将来に向けて資産形成を行うために多くの方が不動産投資を選択していますが、家賃収入を得るためにはその仕組みを理解し、計画的なアプローチが必要です。
この記事では、家賃収入を得るための流れと仕組みを解説。安定した収入を確保するためのコツなど役立つ情報をお伝えしていきます。
家賃収入とその内訳
まずは、「家賃収入って何?」「全額自分の収益になるの?」という基本的な部分から確認していきましょう。
家賃収入とは
家賃収入とは、所有するアパートやマンションといった賃貸物件の入居者から受け取る賃料収入のことです。
家賃の全額が利益になるわけではなく、物件管理・維持に必要となるさまざまな経費を差し引いた金額が実質的な利益になります。
家賃収入の内訳は、主に以下のようになっています。
家賃収入の内訳
家賃
家賃の金額は、立地エリアの家賃相場や物件の仕様に基づいて決めます。 また、利回り、ローン返済額、固定資産税などの費用も考慮する必要があります。
これらのコストをカバーし、利益を上げるために適切な家賃を設定することが重要です。
なお、家賃は最初に設定したら終わりではなく、市場動向や物件の状態に合わせて定期的に見直しが必要になります。
空室になると家賃収入を得られないので、入居者のニーズに合った価値を提供できるよう対策していきましょう。
共益費
共益費は、家賃とは別に毎月支払う費用です。これは不動産物件内の共用部分(例:エントランス、エレベーター、共用廊下など)の電気代、保守、清掃などの費用に充てられます。

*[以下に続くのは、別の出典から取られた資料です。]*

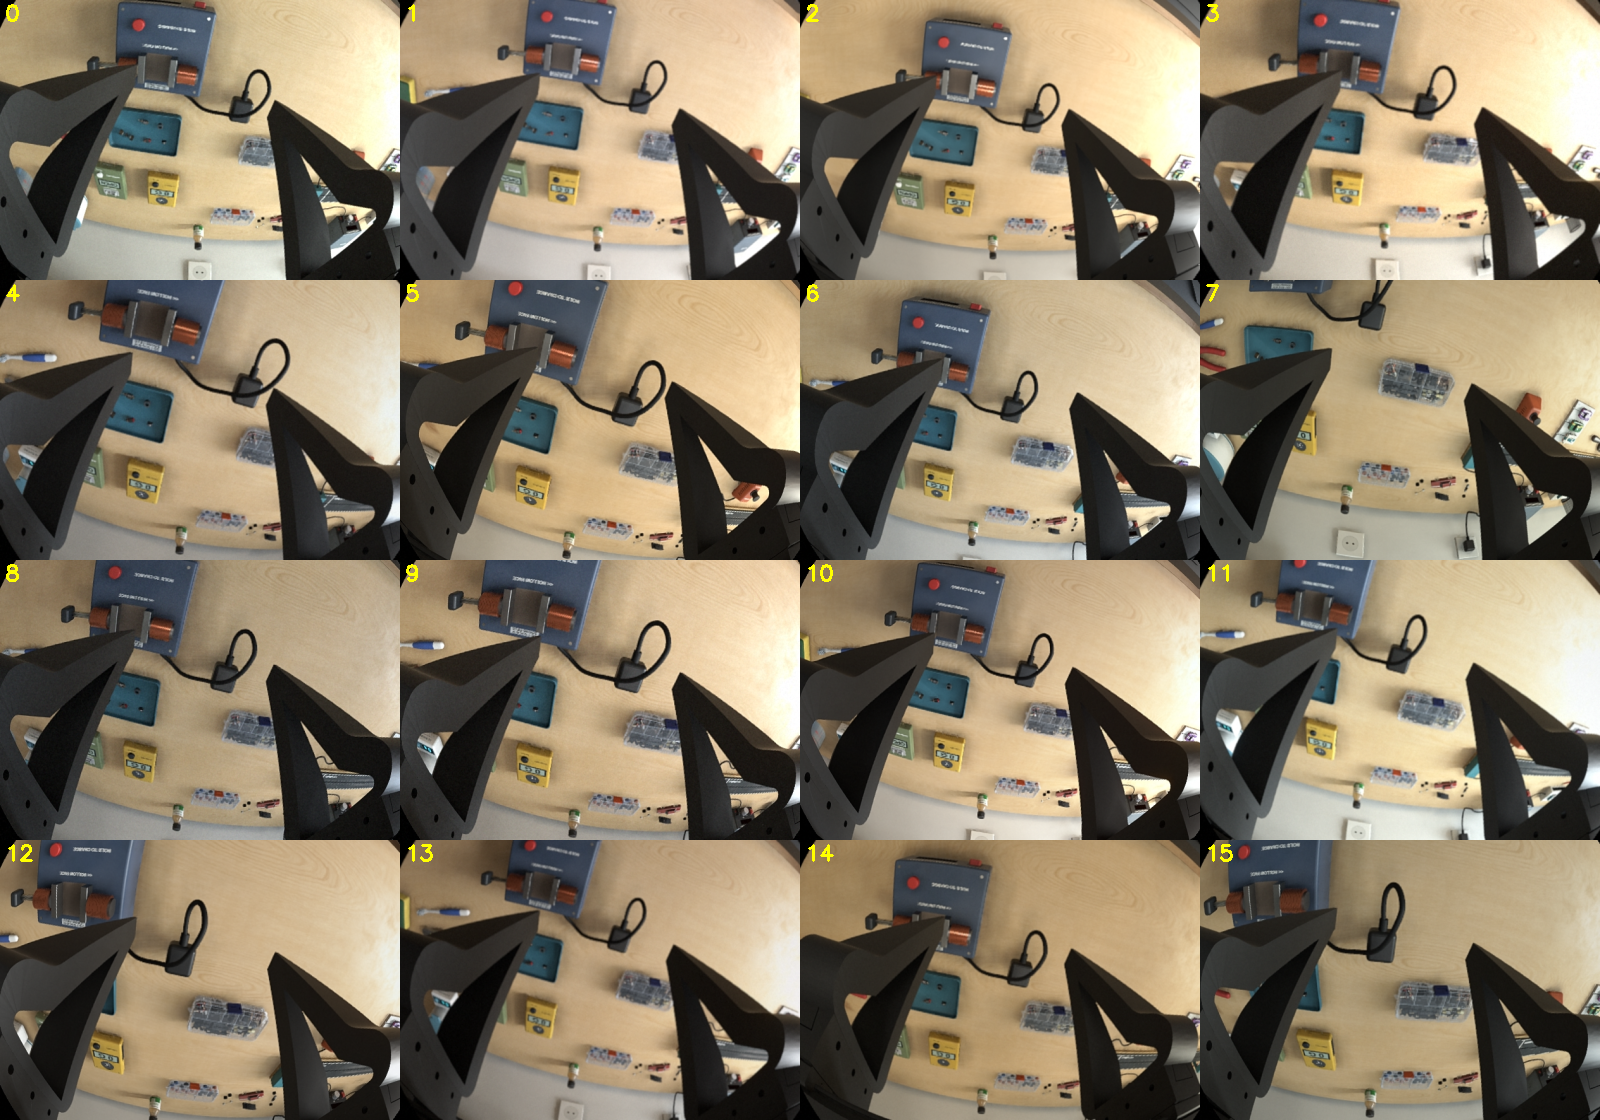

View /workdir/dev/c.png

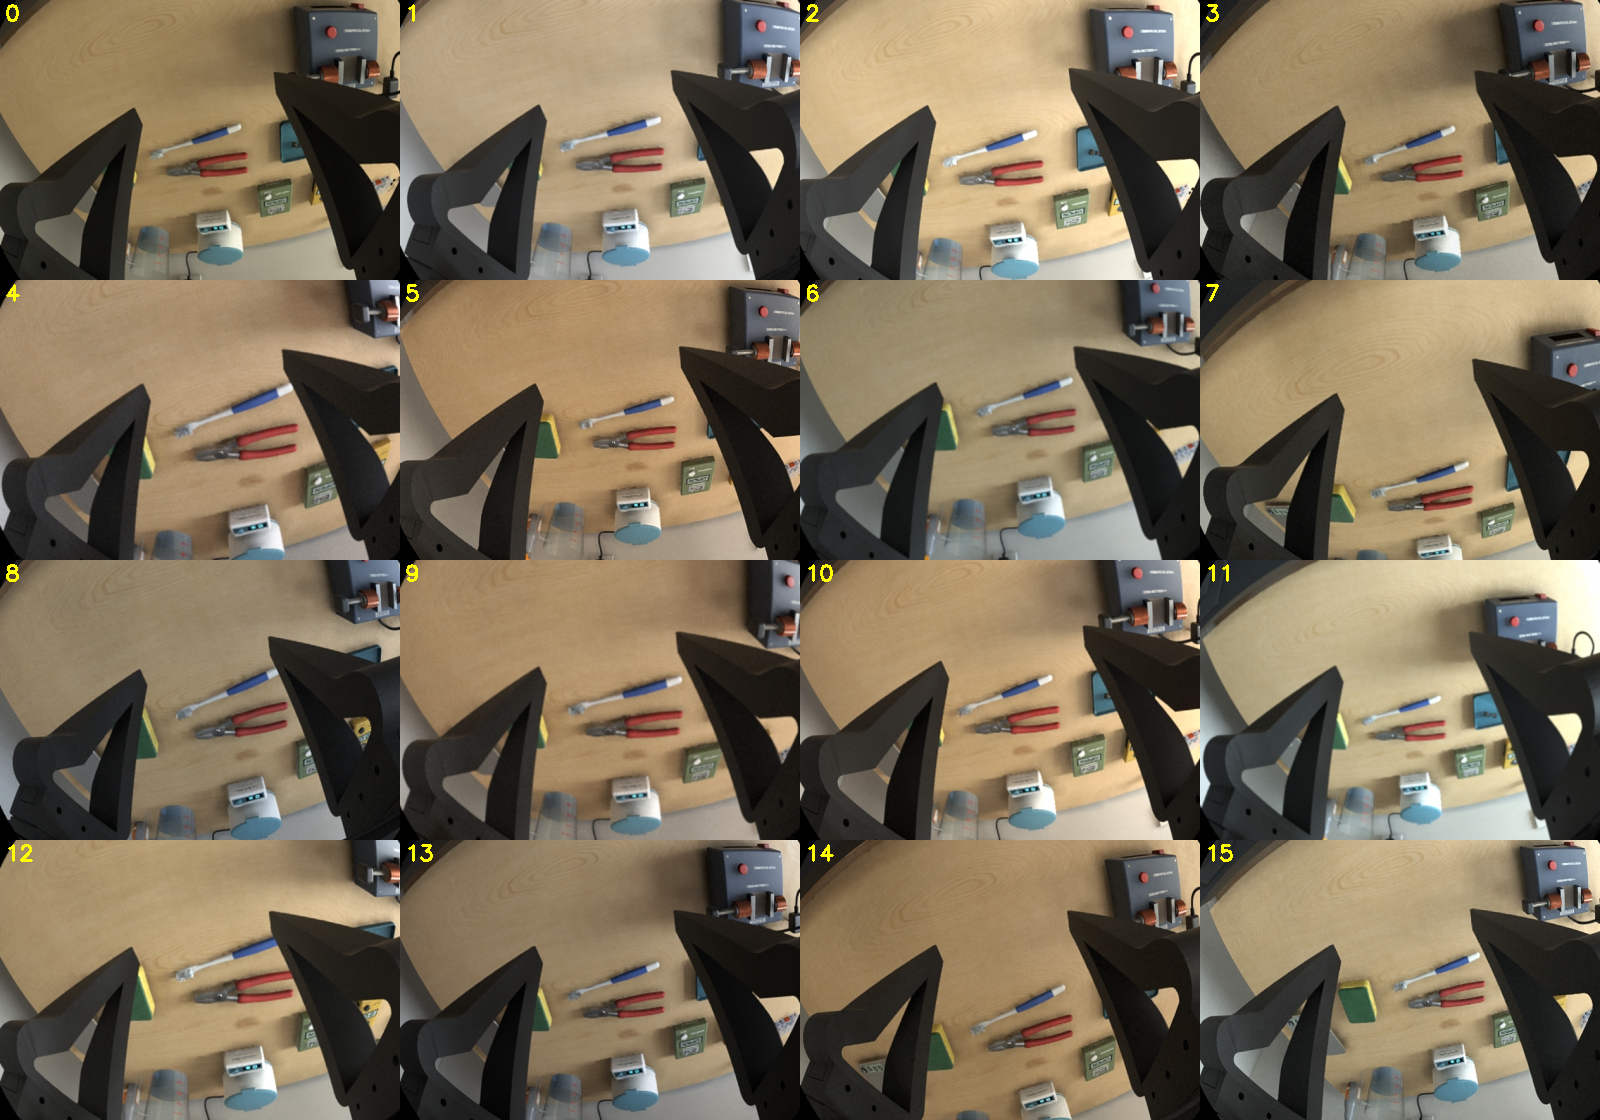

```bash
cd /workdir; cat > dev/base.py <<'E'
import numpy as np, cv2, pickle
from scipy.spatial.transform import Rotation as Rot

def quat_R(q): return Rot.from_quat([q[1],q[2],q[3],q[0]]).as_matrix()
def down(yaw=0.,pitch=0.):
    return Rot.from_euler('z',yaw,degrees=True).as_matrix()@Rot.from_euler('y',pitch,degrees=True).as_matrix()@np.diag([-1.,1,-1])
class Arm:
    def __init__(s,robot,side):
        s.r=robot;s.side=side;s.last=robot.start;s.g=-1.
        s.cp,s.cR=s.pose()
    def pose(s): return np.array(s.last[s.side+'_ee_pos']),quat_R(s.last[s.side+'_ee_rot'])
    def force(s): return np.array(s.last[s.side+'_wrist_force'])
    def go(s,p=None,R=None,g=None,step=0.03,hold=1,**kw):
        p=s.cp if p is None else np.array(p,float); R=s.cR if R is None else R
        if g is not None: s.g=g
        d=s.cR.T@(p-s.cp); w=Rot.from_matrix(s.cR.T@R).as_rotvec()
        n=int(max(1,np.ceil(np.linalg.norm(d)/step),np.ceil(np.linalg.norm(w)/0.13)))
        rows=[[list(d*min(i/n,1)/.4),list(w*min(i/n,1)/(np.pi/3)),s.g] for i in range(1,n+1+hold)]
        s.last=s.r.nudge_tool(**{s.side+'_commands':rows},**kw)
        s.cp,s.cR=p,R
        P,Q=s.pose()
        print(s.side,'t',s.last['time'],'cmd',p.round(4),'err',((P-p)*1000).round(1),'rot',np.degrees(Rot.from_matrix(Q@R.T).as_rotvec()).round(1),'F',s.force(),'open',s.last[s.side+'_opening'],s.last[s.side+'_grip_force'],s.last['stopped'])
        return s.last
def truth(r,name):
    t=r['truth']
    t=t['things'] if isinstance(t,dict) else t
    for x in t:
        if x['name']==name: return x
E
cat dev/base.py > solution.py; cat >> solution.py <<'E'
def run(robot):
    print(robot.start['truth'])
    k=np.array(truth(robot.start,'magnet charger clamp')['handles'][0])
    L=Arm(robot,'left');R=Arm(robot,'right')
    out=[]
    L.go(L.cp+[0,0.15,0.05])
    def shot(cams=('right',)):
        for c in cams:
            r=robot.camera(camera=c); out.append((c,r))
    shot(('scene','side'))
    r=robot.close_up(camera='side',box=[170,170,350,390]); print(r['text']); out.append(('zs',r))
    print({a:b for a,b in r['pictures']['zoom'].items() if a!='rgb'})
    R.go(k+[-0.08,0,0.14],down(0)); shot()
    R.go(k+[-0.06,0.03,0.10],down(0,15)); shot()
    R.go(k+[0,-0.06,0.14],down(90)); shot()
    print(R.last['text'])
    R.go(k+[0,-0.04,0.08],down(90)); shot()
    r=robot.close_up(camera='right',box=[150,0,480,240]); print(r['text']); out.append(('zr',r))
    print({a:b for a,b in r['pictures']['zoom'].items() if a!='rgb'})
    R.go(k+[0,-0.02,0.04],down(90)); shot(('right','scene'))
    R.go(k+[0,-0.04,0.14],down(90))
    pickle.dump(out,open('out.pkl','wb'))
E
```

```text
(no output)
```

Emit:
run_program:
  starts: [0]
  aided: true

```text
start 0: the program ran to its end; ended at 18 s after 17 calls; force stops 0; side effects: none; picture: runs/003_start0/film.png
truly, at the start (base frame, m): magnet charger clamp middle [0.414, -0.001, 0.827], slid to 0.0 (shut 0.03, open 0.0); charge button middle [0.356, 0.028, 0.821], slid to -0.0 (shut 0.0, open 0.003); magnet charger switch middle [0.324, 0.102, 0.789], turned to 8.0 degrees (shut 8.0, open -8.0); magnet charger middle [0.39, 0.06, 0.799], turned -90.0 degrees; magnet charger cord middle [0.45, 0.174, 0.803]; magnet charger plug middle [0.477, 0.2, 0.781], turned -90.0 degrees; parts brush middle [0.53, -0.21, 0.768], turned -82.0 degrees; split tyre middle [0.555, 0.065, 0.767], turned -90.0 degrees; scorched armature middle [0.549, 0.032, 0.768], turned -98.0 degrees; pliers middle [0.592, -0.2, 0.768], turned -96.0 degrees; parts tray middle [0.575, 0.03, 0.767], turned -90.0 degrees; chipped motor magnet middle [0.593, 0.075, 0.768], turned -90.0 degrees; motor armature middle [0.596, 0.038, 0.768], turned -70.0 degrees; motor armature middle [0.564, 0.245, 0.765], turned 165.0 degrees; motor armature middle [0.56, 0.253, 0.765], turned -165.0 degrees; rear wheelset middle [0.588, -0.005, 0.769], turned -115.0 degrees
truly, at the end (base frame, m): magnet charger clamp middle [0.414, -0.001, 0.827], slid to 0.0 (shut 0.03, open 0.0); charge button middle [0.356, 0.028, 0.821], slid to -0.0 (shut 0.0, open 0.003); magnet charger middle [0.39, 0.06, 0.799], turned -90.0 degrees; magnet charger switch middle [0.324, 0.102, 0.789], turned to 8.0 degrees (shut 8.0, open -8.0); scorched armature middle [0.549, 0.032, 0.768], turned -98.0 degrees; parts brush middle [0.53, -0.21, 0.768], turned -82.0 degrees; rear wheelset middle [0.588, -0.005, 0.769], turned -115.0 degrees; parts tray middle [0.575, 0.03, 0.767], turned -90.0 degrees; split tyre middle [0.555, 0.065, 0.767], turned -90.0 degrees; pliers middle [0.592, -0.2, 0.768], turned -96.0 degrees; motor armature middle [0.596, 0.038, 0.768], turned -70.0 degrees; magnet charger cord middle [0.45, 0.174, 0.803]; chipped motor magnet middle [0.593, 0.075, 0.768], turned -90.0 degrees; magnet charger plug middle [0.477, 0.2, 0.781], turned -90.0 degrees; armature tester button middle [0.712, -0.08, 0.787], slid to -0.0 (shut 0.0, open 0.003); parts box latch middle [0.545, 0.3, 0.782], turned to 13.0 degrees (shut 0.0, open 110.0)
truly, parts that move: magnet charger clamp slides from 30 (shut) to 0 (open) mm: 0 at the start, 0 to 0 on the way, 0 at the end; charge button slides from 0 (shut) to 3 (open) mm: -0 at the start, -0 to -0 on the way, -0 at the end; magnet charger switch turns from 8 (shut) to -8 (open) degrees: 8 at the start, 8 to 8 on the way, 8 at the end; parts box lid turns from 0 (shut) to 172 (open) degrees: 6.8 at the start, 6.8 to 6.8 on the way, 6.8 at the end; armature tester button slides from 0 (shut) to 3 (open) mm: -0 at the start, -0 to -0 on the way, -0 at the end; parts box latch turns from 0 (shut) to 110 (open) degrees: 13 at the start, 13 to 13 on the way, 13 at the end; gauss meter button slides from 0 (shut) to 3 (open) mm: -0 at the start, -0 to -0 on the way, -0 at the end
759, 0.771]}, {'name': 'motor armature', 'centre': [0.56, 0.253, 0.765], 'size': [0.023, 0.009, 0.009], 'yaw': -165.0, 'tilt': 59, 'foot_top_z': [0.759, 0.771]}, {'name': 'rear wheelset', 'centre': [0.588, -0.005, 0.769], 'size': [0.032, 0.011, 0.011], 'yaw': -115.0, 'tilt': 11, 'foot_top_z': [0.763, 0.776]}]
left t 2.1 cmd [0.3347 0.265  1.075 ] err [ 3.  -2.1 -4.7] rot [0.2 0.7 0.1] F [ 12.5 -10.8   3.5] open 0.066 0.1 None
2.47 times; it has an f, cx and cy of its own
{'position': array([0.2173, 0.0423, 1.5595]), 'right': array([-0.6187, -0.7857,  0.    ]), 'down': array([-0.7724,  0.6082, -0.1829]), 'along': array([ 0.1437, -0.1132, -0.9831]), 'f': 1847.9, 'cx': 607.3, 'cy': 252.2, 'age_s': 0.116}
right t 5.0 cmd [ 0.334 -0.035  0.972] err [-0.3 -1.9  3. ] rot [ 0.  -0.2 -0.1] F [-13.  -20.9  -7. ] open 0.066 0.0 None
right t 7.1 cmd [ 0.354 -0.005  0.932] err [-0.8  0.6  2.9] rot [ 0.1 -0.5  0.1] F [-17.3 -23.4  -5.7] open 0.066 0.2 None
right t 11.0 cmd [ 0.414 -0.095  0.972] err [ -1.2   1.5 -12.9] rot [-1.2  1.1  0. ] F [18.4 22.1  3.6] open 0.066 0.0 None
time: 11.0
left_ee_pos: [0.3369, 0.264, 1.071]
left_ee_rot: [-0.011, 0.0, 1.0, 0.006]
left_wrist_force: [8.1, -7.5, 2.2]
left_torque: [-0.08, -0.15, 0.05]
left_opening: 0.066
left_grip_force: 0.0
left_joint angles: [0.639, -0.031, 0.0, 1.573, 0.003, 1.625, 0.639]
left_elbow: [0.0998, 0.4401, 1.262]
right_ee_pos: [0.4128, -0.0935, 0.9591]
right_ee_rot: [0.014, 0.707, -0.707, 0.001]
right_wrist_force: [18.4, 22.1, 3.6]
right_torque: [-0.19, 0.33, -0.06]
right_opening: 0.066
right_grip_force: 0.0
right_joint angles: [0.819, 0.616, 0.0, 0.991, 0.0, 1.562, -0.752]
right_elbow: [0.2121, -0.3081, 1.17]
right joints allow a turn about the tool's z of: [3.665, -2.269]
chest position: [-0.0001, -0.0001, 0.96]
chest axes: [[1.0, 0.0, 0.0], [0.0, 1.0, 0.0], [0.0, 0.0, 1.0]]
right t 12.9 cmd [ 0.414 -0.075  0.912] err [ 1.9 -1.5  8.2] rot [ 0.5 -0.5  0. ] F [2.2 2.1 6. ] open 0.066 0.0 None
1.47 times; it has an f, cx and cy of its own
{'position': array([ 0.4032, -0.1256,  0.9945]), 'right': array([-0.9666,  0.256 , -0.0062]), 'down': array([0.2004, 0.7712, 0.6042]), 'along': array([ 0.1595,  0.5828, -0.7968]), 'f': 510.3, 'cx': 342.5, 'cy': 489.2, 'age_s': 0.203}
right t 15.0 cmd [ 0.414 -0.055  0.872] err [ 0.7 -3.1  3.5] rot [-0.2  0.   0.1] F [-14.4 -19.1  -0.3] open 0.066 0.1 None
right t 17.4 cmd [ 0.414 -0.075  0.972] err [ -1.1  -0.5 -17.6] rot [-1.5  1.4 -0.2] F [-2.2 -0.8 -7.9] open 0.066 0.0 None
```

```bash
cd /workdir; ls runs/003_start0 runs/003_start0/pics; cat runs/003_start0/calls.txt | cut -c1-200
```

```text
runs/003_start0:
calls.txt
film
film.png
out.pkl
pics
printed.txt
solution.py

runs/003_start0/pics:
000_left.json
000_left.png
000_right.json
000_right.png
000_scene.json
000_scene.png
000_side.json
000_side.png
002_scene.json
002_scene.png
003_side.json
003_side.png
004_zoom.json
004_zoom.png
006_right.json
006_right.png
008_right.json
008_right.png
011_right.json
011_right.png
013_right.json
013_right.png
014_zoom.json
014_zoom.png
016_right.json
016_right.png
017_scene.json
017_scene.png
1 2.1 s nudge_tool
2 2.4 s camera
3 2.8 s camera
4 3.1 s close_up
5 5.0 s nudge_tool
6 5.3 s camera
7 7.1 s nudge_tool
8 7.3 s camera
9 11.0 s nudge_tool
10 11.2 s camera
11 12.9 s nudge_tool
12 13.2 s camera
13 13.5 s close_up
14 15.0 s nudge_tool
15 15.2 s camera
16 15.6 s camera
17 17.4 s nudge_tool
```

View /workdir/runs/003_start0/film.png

共益費の相場は家賃の5~10%が一般的で、オートロックやエレベーターなど設備が充実している物件は比較的高めに設定されているケースが多いです。
敷金・礼金
敷金は、賃貸物件を借りる際に入居者が預ける一時金です。この敷金は、家賃滞納、設備の破損、クリーニング代などに使用し、退去時に残金があれば入居者に返還します。
一方、礼金は貸主に対して支払う謝礼金なので返金されないのが一般的です。
敷金礼金ともに家賃1~2ヵ月分が相場になりますが、礼金に関しては空室リスクを避けるため0円にしている物件が増えています。
更新料
更新料は、賃貸契約の更新時に入居者が支払う費用です。
物件の契約期間は2年ごとに設定されていることが多く、更新料は家賃の1~2ヵ月分程度が相場となっています。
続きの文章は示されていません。